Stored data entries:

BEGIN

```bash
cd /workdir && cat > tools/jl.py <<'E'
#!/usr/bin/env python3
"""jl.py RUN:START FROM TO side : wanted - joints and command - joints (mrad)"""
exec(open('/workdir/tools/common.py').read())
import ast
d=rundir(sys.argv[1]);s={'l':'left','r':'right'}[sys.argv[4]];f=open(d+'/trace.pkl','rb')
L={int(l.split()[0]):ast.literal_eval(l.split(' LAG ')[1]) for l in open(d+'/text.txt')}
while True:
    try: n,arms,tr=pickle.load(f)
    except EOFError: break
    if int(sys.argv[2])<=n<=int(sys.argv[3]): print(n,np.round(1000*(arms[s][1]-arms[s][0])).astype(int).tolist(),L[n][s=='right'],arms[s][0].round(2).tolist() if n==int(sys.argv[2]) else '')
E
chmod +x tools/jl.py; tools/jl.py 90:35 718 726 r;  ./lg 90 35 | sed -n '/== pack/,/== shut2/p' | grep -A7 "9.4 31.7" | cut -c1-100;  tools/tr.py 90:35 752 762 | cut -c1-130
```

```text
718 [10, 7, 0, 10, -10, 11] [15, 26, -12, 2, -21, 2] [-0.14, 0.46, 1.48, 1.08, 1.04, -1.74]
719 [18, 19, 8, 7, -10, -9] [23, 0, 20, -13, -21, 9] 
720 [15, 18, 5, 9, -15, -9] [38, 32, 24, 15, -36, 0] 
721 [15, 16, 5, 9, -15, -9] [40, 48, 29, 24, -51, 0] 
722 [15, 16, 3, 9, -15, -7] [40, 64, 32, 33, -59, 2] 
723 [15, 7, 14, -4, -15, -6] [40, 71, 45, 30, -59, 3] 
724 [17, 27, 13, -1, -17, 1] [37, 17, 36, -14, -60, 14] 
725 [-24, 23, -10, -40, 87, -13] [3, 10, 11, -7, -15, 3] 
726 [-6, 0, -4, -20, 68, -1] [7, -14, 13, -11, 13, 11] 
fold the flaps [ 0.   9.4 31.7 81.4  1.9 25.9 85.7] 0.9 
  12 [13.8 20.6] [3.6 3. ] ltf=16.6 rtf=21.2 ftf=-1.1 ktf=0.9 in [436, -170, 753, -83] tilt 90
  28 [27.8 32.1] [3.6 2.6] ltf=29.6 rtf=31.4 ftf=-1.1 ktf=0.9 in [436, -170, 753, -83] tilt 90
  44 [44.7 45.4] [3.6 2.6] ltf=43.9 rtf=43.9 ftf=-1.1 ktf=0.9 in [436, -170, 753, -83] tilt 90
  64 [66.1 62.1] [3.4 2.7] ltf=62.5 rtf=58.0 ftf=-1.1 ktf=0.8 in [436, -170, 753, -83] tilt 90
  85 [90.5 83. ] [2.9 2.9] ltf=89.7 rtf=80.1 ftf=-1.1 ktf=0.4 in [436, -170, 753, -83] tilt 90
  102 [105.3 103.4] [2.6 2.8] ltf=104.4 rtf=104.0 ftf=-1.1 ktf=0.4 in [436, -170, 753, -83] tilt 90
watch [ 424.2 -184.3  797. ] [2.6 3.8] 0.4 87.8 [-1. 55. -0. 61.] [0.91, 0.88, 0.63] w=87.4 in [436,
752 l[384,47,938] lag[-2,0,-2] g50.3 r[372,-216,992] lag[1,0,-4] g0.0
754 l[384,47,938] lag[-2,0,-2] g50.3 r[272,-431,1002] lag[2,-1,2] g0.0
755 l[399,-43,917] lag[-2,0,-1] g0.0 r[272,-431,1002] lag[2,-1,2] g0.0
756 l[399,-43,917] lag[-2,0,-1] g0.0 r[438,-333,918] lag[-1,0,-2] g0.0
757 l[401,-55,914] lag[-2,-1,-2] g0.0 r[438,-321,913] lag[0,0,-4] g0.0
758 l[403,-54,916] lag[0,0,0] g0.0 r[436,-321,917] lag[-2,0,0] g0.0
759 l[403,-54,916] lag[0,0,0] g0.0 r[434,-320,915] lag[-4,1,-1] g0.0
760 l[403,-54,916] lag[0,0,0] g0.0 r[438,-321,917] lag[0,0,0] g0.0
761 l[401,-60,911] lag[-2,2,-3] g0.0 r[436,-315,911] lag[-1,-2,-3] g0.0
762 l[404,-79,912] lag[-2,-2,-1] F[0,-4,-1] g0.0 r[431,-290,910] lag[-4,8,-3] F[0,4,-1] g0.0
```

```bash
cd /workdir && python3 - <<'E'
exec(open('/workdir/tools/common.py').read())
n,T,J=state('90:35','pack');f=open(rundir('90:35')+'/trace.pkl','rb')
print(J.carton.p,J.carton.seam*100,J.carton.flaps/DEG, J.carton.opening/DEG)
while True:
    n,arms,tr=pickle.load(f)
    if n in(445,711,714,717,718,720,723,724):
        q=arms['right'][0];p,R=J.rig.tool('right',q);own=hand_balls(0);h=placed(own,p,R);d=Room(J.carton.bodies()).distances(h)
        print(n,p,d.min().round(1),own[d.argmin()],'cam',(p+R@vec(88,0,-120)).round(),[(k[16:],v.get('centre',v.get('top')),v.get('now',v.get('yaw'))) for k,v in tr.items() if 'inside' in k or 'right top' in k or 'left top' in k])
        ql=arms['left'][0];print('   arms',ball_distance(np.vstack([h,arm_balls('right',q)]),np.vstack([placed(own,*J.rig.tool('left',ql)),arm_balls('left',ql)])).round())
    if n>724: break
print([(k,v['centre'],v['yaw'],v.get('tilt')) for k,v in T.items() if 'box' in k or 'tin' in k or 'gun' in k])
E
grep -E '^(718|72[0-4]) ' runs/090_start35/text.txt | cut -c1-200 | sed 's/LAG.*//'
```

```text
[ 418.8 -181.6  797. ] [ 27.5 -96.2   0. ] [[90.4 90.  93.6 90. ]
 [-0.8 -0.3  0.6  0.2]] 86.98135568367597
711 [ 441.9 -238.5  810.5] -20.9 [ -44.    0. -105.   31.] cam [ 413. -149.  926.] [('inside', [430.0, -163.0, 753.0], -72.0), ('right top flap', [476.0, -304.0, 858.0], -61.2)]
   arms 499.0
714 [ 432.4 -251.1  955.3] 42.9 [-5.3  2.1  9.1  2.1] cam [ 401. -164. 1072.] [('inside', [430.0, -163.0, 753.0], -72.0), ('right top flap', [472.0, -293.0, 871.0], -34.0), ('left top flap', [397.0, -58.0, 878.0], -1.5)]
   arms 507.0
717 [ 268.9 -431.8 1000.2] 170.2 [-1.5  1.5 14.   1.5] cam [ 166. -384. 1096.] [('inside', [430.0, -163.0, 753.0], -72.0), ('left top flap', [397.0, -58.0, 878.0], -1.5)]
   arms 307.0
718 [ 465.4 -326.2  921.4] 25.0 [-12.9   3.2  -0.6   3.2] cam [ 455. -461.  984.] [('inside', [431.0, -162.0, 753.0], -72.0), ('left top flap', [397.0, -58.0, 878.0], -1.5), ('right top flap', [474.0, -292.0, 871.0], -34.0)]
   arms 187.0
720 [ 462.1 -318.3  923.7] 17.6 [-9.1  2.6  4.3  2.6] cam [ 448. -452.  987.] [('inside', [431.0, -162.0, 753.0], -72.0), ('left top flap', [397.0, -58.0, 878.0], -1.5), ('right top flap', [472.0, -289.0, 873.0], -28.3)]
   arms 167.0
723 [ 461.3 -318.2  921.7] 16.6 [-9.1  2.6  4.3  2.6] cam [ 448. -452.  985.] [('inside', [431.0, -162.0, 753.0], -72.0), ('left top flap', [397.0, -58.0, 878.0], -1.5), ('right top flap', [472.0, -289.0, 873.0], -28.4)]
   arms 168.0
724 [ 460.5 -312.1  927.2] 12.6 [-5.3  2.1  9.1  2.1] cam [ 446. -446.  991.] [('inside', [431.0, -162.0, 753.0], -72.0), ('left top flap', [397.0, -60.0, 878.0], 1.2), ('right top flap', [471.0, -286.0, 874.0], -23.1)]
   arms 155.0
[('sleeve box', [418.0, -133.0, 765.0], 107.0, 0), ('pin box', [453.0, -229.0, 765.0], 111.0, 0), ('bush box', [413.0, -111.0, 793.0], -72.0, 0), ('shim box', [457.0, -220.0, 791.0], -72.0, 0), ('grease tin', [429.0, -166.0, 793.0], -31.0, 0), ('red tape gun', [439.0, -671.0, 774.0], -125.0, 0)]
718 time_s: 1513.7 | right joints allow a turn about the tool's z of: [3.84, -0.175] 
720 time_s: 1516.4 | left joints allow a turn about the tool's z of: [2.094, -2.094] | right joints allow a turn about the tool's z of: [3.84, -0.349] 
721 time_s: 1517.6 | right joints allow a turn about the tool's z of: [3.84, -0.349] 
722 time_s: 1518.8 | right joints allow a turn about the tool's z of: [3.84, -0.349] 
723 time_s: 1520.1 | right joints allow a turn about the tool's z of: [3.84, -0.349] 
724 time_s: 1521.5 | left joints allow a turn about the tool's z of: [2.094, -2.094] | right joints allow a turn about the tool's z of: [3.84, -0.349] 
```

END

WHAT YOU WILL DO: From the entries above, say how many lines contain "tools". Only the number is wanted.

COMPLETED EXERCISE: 4